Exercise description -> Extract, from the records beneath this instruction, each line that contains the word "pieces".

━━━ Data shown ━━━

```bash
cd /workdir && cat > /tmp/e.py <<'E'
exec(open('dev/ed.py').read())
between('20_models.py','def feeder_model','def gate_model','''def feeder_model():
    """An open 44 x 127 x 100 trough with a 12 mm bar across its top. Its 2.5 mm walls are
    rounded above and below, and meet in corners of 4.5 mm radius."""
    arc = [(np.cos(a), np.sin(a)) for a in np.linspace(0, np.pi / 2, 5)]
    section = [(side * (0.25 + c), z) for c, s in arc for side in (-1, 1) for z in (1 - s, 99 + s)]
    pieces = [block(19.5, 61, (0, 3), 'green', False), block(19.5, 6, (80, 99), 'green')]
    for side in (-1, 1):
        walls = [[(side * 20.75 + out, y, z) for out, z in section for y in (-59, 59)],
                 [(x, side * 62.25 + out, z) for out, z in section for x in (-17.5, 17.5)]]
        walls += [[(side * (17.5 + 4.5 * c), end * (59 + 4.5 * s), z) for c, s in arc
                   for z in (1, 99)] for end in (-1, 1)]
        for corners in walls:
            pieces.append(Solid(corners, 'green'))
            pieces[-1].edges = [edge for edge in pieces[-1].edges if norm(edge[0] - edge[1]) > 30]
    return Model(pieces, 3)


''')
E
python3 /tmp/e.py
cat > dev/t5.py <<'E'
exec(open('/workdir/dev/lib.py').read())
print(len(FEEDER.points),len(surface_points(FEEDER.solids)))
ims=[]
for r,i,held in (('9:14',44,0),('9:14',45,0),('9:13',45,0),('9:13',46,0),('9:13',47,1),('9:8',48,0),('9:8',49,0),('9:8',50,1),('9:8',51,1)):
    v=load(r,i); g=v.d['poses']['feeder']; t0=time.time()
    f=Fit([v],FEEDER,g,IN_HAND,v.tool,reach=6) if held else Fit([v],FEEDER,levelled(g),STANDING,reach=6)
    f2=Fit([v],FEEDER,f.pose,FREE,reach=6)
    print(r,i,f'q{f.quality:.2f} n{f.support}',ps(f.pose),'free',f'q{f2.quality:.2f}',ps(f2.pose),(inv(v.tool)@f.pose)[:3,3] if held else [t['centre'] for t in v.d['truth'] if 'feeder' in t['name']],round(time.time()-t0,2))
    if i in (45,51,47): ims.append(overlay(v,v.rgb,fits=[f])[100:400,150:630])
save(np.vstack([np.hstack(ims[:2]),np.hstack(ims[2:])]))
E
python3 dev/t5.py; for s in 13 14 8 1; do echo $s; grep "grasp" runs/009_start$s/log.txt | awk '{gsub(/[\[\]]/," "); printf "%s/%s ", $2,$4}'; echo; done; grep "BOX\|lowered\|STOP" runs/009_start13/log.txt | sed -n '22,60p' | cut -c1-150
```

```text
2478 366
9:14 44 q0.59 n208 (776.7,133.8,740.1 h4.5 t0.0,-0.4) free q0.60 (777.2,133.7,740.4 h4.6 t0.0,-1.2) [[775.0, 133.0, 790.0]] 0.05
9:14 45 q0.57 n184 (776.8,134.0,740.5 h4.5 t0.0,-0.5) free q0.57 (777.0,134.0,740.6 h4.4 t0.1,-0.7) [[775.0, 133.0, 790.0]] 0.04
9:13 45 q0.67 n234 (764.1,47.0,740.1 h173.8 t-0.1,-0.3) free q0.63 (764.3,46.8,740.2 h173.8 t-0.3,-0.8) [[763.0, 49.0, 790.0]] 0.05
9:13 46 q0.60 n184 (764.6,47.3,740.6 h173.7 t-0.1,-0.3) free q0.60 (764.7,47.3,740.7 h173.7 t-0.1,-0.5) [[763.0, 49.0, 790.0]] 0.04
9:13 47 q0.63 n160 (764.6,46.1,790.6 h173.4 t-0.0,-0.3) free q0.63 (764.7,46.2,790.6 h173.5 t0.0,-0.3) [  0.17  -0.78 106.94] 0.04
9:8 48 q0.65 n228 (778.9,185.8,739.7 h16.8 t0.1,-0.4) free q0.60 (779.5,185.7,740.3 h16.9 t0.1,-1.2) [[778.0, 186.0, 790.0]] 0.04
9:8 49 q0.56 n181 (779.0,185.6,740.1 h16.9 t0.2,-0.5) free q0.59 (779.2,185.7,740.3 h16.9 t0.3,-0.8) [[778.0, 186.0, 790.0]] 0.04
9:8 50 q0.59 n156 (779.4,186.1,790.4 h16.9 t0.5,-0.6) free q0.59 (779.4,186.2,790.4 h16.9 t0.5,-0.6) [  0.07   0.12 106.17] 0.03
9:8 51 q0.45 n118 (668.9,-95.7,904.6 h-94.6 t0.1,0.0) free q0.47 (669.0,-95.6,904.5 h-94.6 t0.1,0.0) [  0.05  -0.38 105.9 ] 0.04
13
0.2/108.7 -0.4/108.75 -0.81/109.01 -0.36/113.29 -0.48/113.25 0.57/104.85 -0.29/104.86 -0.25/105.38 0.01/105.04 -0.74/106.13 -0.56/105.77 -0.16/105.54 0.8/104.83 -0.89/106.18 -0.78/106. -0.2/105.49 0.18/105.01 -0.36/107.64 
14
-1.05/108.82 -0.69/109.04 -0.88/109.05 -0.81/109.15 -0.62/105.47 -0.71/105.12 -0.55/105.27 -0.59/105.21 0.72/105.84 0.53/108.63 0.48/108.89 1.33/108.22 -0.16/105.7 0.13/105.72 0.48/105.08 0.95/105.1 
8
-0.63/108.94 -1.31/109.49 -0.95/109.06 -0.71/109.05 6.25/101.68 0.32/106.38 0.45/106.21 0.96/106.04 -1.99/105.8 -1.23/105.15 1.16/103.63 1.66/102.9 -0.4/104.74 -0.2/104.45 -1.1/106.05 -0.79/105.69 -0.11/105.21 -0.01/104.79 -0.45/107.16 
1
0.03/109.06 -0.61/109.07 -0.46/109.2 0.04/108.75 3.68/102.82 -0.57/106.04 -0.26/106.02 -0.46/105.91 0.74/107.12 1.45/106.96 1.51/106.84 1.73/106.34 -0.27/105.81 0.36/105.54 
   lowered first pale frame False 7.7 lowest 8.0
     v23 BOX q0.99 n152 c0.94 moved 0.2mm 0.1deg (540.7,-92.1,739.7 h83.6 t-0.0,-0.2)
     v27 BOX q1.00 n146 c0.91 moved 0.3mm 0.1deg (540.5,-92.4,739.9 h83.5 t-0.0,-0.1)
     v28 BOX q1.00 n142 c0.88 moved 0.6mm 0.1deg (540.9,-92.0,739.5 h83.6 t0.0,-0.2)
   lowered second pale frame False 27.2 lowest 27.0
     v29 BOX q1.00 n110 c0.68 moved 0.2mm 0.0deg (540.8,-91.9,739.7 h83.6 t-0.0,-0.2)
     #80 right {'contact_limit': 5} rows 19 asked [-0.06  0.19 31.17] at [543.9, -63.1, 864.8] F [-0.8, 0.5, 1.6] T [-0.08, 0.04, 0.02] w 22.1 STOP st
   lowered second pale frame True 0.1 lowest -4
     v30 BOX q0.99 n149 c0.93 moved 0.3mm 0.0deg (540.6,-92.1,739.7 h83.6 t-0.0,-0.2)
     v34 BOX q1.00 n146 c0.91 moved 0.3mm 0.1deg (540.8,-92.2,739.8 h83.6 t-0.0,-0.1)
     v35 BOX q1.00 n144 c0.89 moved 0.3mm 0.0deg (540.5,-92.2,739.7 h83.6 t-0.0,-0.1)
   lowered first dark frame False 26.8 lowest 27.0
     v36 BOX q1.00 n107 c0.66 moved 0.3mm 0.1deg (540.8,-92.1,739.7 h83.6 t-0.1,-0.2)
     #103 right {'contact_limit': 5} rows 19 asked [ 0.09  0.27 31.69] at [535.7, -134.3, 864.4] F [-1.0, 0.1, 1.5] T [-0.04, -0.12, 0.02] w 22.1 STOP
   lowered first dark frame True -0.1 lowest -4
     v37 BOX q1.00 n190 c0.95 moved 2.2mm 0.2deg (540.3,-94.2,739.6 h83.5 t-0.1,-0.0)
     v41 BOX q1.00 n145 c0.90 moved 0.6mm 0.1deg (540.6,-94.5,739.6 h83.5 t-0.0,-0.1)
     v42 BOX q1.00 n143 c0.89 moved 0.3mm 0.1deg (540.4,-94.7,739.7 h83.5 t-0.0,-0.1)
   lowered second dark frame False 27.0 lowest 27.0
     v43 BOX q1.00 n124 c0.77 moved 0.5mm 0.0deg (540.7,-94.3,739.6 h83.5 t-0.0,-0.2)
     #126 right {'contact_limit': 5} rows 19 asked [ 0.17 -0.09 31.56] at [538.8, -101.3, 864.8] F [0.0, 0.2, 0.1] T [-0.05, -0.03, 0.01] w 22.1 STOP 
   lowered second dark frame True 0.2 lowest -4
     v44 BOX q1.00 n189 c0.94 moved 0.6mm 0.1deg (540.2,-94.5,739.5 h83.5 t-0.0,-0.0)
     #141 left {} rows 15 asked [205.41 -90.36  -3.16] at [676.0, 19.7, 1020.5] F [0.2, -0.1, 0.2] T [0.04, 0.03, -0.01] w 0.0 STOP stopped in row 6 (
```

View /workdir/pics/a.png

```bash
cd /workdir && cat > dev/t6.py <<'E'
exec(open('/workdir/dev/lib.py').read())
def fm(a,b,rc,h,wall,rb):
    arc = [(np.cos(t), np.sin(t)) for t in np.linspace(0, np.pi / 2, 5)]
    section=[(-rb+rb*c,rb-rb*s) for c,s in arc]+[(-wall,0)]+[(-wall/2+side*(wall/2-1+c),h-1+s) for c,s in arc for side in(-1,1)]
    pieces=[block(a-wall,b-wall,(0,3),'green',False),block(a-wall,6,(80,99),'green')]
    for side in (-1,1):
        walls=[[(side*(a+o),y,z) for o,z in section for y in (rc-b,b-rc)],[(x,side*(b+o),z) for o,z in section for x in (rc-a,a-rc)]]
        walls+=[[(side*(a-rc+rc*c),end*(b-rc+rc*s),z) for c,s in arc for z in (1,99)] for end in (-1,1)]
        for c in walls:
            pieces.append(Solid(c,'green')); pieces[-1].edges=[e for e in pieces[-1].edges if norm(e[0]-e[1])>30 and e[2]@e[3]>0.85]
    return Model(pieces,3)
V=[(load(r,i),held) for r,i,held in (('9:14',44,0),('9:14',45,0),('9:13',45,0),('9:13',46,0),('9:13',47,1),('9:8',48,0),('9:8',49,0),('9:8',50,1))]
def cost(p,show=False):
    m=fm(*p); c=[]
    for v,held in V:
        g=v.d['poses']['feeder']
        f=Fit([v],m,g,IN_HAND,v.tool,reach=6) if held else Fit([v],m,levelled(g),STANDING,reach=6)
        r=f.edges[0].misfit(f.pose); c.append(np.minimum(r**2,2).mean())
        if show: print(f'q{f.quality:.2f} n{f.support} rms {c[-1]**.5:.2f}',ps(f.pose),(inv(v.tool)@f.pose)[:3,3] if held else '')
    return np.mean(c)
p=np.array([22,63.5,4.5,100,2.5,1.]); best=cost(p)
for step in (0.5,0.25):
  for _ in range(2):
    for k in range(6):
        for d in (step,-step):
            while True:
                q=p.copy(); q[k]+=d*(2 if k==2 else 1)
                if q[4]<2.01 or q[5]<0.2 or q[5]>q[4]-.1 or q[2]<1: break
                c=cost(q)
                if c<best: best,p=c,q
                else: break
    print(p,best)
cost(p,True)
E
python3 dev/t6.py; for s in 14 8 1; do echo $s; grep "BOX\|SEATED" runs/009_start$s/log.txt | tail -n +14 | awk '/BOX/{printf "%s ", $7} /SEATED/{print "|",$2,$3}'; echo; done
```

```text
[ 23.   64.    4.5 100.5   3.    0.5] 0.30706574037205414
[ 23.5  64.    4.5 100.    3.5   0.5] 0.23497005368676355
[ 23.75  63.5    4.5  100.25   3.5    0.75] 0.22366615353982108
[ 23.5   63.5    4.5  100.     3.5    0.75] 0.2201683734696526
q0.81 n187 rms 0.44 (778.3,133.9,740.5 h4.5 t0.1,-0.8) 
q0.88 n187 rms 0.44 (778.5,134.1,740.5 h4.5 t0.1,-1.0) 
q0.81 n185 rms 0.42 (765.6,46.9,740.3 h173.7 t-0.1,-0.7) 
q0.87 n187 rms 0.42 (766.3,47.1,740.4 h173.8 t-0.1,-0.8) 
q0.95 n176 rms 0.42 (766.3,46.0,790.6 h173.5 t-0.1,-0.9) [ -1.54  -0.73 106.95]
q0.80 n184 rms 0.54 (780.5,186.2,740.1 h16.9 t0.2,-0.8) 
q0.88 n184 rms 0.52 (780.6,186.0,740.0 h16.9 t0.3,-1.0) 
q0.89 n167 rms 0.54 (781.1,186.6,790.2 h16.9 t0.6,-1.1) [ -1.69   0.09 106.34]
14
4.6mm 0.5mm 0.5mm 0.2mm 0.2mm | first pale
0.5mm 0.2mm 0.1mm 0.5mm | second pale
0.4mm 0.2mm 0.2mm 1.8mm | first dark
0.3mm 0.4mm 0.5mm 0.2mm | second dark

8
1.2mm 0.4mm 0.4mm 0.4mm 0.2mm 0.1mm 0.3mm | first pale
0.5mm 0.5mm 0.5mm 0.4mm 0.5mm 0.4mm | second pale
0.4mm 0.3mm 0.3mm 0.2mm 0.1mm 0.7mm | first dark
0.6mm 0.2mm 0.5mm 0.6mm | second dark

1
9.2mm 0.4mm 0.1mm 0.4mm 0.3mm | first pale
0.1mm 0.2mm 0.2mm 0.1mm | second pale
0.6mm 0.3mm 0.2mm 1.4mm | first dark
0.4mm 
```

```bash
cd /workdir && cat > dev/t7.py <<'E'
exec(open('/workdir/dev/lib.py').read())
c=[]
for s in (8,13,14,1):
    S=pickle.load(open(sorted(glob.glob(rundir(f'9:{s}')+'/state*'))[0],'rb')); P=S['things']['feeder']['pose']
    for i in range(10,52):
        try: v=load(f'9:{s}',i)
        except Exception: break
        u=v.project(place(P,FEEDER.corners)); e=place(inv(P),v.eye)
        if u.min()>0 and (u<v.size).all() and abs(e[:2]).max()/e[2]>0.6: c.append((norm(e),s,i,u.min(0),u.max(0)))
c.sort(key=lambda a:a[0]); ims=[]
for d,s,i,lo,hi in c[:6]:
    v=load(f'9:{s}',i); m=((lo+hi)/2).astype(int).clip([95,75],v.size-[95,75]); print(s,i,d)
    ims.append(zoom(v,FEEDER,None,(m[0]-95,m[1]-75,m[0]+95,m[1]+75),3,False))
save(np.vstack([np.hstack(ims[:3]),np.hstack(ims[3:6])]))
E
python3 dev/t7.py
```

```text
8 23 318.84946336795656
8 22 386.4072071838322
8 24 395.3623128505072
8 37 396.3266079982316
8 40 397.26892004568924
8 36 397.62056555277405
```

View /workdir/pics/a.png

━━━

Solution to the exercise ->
    pieces = [block(19.5, 61, (0, 3), 'green', False), block(19.5, 6, (80, 99), 'green')]
            pieces.append(Solid(corners, 'green'))
            pieces[-1].edges = [edge for edge in pieces[-1].edges if norm(edge[0] - edge[1]) > 30]
    return Model(pieces, 3)
    pieces=[block(a-wall,b-wall,(0,3),'green',False),block(a-wall,6,(80,99),'green')]
            pieces.append(Solid(c,'green')); pieces[-1].edges=[e for e in pieces[-1].edges if norm(e[0]-e[1])>30 and e[2]@e[3]>0.85]
    return Model(pieces,3)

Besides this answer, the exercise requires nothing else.